We consider a class of high-dimensional spatial filtering or data assimilation problems, where the spatial locations of observations are unknown and driven by the partially observed hidden signal. This problem is exceptionally challenging as not only is high-dimensional, but the model for the signal yields longer-range time dependencies through the observation locations. Motivated by this model we revisit a lesser-known and $\textit{provably convergent}$ computational methodology from Berzuini et al. (1997), Centanni $\&$ Minozzo (2006a) and Martin et al. (2013) that uses sequential Markov Chain Monte Carlo (MCMC) chains. We extend this methodology for data filtering problems with unknown observation locations. We benchmark our algorithms on Linear Gaussian state space models against competing ensemble methods and demonstrate a significant improvement in both execution speed and accuracy. Finally, we implement a realistic case study on a high-dimensional rotating shallow water model (of about $10^4-10^5$ dimensions) with real and synthetic data. The data is provided by the National Oceanic and Atmospheric Administration (NOAA) and contains observations from ocean drifters {in a domain of the Atlantic Ocean restricted to the longitude and latitude intervals $[-51^{\circ}, -41^{\circ}]$, $[17^{\circ}, 27^{\circ}]$ respectively.
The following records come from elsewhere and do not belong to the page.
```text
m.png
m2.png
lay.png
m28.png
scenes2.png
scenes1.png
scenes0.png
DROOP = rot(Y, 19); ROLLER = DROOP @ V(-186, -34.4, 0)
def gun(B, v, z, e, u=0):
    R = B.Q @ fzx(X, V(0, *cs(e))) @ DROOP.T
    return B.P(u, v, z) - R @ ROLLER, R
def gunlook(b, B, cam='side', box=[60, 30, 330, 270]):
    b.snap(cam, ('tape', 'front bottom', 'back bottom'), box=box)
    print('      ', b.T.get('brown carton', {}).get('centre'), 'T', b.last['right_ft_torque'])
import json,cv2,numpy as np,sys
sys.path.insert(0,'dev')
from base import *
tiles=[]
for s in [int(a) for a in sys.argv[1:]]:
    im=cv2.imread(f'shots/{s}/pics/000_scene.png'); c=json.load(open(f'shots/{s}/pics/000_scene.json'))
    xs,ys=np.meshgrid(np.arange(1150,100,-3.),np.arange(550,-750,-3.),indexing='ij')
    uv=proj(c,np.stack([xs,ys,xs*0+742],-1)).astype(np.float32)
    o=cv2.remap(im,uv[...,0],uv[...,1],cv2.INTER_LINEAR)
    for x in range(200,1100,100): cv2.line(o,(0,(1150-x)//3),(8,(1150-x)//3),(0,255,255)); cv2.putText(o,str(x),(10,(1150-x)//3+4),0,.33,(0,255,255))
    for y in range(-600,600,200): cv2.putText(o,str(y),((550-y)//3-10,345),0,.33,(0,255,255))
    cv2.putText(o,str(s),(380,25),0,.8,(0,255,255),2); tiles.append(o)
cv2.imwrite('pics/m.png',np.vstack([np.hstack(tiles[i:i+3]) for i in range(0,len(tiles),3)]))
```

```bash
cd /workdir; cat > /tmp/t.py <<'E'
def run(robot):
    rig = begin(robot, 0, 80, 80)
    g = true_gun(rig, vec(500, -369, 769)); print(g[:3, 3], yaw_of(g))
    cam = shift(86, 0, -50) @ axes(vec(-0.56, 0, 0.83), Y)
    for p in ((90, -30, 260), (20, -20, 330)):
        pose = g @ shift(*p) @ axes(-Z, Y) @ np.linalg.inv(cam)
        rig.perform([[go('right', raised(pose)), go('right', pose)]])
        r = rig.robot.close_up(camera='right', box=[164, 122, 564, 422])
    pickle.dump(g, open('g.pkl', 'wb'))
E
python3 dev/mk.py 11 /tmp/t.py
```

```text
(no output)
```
翻译：本文研究一类高维空间滤波或数据同化问题，其中观测数据的空间位置未知且由部分可观测的隐藏信号驱动。该问题极具挑战性：不仅维度高，而且信号模型通过观测位置引入了更长的时间依赖关系。受此模型启发，我们重新审视了Berzuini等（1997）、Centanni与Minozzo（2006a）以及Martin等（2013）提出的一种鲜为人知但具有理论收敛保障的计算方法，该方法利用顺序马尔可夫链蒙特卡洛（MCMC）链。我们将该方法的适用范围扩展至观测位置未知的数据滤波问题。在具有线性高斯状态空间模型的标准框架下，我们将所提算法与竞争性集成方法进行基准测试，结果表明算法在执行速度和精度方面均有显著提升。最后，我们在一个高维旋转浅水模型（维度约10^4-10^5）上开展了基于真实与合成数据的实际案例研究。数据由美国国家海洋与大气管理局（NOAA）提供，包含大西洋某海域（经度范围[-51°, -41°]，纬度范围[17°, 27°]）的海洋漂流浮标观测数据。